Zwei historische Offizinen kann man dort nun begutachten, samt Kräuterkammer, Giftschränken, etlichen historischen Gefäßen und Arbeitsinstrumenten. Hinzu kommen zwei Laboratorien, eines davon ein Nachbau des Labors von Johann Christian Wiegleb. Der Naturforscher und Apotheker gilt als einer der Wegbereiter der Entwicklung der Pharmazie zur modernen Wissenschaft und wirkte von 1732 bis 1800 – sein gesamtes Leben – in Langensalza.
„Wiegleb lebte genau in der Umbruchphase, in der sich der Apothekerberuf vom handwerklichen zur wissenschaftlich fundierten Beruf wandelte“, erklärt Tominski. „Er war einer der ersten, der Apothekern eine wissenschaftlich-chemische Ausbildung zukommen ließ.“ 1779 gründete er in Langensalza ein privates chemisch-pharmazeutisches Institut, das erste seiner Art in Deutschland. Zu seinen Schülern zählten Sigismund Friedrich Hermbstädt und Friedrich August Göttling, zwei weitere Wegbereiter der modernen Pharmazie.
Das beschauliche Bad Langensalza kann also wissenschaftsgeschichtliche Bedeutung vorweisen und das Apothekenmuseum trägt dem Rechnung. Doch seit kurzem hat sich der Fokus noch erweitert: Nicht mehr nur vergangene Jahrhunderte, sondern auch das Zeitalter der Mitlebenden wird nun abgebildet.
Denn im Mai fiel dem Museum erneut das Glück in den Schoß. Wieder wurde eine traditionsreiche Apotheke übernommen, diesmal in Bad Langensalza selbst.
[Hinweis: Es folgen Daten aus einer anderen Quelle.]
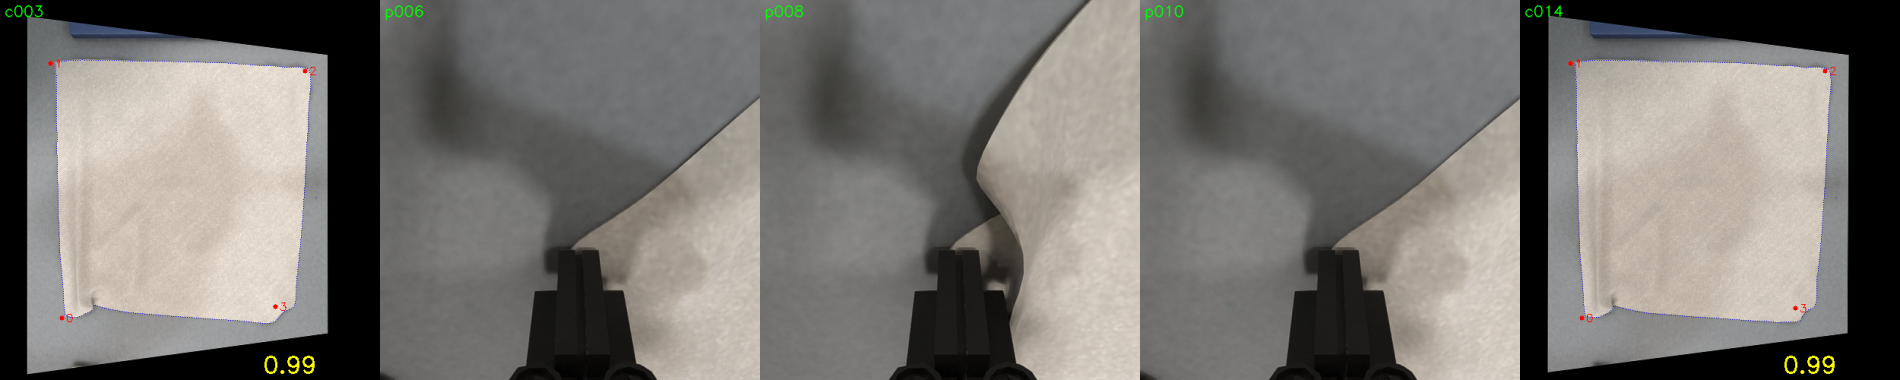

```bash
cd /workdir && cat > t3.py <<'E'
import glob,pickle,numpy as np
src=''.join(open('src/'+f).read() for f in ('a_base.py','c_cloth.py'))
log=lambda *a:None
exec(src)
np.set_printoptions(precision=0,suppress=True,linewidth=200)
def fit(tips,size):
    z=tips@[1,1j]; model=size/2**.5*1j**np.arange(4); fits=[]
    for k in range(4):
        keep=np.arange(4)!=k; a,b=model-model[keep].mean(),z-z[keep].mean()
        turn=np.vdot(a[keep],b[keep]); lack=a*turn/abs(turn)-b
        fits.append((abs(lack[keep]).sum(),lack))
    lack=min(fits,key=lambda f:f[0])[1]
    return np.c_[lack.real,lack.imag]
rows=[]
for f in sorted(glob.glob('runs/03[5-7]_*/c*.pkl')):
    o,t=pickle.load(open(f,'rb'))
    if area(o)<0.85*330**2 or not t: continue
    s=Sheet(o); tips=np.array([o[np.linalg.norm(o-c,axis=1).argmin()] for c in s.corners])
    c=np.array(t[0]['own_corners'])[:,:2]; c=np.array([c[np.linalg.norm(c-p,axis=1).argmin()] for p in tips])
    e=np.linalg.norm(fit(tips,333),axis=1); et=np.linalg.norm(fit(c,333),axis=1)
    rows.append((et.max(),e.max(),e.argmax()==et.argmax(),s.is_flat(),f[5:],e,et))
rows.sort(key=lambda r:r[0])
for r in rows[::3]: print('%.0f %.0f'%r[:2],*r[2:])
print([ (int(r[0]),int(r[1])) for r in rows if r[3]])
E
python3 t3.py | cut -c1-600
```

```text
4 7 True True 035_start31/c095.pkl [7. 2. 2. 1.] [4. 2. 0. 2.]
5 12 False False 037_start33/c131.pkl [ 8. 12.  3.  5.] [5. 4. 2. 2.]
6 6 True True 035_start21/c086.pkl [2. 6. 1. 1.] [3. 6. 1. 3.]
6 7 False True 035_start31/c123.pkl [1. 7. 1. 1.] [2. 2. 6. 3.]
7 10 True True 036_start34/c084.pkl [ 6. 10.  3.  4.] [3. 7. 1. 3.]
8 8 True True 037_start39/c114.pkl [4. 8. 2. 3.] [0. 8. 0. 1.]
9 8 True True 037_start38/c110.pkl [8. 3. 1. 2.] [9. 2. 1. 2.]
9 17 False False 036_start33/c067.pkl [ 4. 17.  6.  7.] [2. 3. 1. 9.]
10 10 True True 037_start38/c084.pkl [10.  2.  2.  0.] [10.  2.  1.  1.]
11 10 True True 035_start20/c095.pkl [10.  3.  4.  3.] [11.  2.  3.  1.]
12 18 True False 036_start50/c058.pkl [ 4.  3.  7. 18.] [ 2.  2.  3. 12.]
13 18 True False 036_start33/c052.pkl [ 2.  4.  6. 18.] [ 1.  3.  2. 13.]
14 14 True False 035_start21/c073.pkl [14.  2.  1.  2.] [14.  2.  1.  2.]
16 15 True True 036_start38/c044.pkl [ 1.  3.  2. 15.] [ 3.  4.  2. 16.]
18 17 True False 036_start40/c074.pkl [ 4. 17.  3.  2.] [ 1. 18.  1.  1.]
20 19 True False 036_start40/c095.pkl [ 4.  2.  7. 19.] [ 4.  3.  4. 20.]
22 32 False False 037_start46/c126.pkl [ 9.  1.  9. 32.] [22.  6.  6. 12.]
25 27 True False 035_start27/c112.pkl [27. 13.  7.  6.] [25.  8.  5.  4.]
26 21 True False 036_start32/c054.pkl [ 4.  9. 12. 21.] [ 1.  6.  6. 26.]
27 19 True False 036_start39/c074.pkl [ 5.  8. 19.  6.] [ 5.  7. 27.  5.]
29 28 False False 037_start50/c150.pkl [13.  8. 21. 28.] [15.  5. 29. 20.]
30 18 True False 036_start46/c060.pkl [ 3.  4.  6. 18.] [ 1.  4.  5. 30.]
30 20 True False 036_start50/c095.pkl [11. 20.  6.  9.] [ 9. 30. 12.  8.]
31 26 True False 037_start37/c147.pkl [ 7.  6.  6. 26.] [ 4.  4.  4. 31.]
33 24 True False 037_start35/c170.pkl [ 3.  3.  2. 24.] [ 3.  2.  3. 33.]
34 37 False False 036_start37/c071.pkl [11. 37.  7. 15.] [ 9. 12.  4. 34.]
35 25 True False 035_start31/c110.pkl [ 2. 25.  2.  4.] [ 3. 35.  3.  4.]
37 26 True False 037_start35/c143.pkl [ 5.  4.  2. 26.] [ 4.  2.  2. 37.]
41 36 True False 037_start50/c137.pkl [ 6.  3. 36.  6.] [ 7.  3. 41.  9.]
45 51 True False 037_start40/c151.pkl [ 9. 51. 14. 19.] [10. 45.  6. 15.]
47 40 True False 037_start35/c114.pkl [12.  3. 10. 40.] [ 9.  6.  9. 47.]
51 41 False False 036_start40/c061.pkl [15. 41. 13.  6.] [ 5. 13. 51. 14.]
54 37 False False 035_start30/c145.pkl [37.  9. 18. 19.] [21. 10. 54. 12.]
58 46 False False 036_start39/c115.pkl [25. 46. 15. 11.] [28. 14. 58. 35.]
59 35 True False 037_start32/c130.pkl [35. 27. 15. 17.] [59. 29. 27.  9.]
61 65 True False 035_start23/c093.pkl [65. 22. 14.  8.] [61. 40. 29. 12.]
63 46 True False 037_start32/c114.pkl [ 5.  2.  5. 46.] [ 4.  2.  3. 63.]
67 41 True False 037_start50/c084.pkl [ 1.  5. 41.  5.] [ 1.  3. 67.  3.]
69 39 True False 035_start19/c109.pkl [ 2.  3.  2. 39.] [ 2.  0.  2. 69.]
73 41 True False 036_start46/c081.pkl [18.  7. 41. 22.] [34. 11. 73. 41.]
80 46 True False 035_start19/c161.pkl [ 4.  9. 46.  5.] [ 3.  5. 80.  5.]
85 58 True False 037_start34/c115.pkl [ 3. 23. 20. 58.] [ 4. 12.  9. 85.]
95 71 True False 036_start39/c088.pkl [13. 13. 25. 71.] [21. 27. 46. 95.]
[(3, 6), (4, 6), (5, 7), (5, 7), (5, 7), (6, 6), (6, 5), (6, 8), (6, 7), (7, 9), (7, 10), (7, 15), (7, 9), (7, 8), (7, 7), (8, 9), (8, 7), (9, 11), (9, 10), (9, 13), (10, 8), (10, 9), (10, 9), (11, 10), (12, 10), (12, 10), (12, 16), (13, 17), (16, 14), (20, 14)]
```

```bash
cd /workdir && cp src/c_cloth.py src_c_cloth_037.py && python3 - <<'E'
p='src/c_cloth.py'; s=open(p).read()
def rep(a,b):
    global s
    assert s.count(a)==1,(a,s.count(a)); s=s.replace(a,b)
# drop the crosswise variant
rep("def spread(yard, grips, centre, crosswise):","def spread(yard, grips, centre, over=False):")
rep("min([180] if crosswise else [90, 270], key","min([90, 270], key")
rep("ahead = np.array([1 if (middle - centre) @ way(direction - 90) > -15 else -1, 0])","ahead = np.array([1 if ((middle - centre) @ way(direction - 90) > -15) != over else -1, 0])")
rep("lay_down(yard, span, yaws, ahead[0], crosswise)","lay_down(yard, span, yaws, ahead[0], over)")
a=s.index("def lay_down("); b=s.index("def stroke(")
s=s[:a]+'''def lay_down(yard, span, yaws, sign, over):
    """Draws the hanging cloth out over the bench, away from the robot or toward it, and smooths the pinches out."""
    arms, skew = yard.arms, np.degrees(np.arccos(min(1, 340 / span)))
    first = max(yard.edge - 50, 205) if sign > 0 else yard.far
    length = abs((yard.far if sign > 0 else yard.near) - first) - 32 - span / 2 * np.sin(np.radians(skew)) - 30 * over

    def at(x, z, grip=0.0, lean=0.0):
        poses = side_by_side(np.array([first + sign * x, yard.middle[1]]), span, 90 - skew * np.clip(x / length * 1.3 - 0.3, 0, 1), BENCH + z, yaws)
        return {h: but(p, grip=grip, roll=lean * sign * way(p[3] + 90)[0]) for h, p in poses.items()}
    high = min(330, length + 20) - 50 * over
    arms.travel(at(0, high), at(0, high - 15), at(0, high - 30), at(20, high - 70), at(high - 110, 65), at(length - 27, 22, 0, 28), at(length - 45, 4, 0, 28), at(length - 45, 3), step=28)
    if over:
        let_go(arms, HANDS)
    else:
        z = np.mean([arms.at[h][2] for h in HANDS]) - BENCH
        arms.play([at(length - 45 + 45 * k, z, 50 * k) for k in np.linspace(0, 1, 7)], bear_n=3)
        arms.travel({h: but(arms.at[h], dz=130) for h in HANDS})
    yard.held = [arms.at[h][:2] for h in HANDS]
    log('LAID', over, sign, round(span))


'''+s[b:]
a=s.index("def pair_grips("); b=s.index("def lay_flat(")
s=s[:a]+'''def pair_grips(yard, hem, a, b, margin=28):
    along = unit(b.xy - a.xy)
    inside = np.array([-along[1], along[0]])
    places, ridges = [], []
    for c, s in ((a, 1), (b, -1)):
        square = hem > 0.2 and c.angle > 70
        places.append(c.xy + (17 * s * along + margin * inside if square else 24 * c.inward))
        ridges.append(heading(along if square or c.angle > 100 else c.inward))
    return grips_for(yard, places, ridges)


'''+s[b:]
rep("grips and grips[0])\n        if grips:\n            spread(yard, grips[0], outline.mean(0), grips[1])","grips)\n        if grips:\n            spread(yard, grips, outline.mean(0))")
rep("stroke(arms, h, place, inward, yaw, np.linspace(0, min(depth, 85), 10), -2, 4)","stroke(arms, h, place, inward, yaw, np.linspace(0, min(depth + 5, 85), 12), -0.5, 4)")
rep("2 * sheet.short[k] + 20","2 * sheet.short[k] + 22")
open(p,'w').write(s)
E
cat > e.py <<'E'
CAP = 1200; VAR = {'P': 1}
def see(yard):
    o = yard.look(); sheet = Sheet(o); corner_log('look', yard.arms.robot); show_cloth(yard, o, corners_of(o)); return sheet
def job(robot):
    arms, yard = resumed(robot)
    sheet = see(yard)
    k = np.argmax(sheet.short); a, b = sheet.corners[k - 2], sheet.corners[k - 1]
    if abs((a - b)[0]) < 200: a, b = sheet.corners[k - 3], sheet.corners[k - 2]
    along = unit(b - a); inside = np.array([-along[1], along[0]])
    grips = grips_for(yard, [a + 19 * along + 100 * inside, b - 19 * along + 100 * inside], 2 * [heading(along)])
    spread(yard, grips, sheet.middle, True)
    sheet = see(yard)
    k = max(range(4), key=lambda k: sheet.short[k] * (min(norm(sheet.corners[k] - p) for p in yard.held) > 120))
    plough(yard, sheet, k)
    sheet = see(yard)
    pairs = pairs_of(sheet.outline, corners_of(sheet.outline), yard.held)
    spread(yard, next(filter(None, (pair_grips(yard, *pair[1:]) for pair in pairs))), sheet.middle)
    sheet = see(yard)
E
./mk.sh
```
Albrecht Kiesow wurde zum neuen Inhaber der Mohren-Apotheke und mistete aus. „Ich hatte erfahren, dass Herr Kiesow am Erhalt des Inventars sehr interessiert ist und ihn kontaktiert, um zu fragen, ob wir nicht einen Teil davon im Museum unterbringen wollen. Dafür war er glücklicherweise sehr aufgeschlossen.“ 131 Gegenstände vermachte er dem Museum im Mai, fast alle aus DDR-Zeiten. Diese werden nun in verschiedenen Räumen des Museums ausgestellt.
„Wir haben durch die Schenkung mehrere große Arbeitsgeräte erhalten wie eine Handtablettiermaschine, eine Salbenmaschine oder einen Dampfsterilisator“, erzählt Tominski, „außerdem einen Glasballon in einem abgepolsterten Metallkorb, der Wofasept enthielt“, ein Desinfektionsmittel, das vom VEB Chemiekombinat Bitterfeld hergestellt wurde. „Solche Objekte sagen viel mehr aus, als ihre technischen Daten“, erklärt die Museumsleiterin. Denn sie wecken bei vielen Besuchern eigene Erinnerungen. Gleiches gilt für eine Vitrine, in der alte Arzneimittelpackungen von Medikamenten ausgestellt sind, die in Thüringen produziert wurden. „Manche Besucher stehen dann ganz lange davor und erinnern sich, dass sie selbst oder ihre Eltern diese Medikamente genommen haben.“
Ältere Apotheker wiederum würden oft lange die Instrumente anschauen und sich daran erinnern, welche Erfahrungen sie damals damit gemacht haben. „Eine Besucherin hat uns mal erzählt, dass sie als Lehrling die Aufgabe hatte, mit der gleichen Maschine wie der unseren 1000 Pillen mit der Hand herzustellen. Am nächsten Tag kam sie ins Labor und musste feststellen, dass die Hälfte davon zerfallen war.“
Mit solchen Eindrücken würden gleichzeitig Brüche und Kontinuitäten in der Region verdeutlicht, erläutert Tominski. Denn während sich die älteren der jährlich rund 7000 Besucher noch an Volkseigene Betriebene und Chemiekombinate erinnern, können die Jüngeren lernen, auf welche Tradition Standorte der Arzneimittelherstellung wie Jena oder Königssee zurückblicken.
Entsprechend würde Tominski dem lokalen Publikum in Zukunft gern auch die jüngere Apothekengeschichte der Region näherbringen. Eine erste Gelegenheit dazu hat sie in wenigen Wochen. Denn am 9. September ist bundesweit Tag des offenen Denkmals und das Apothekenmuseum nimmt daran mit einer kleinen Sonderausstellung zur Apothekengeschichte in Bad Langensalza teil – inwiefern sich das später in eine Dauerausstellung übertragen lässt, sei jedoch noch offen.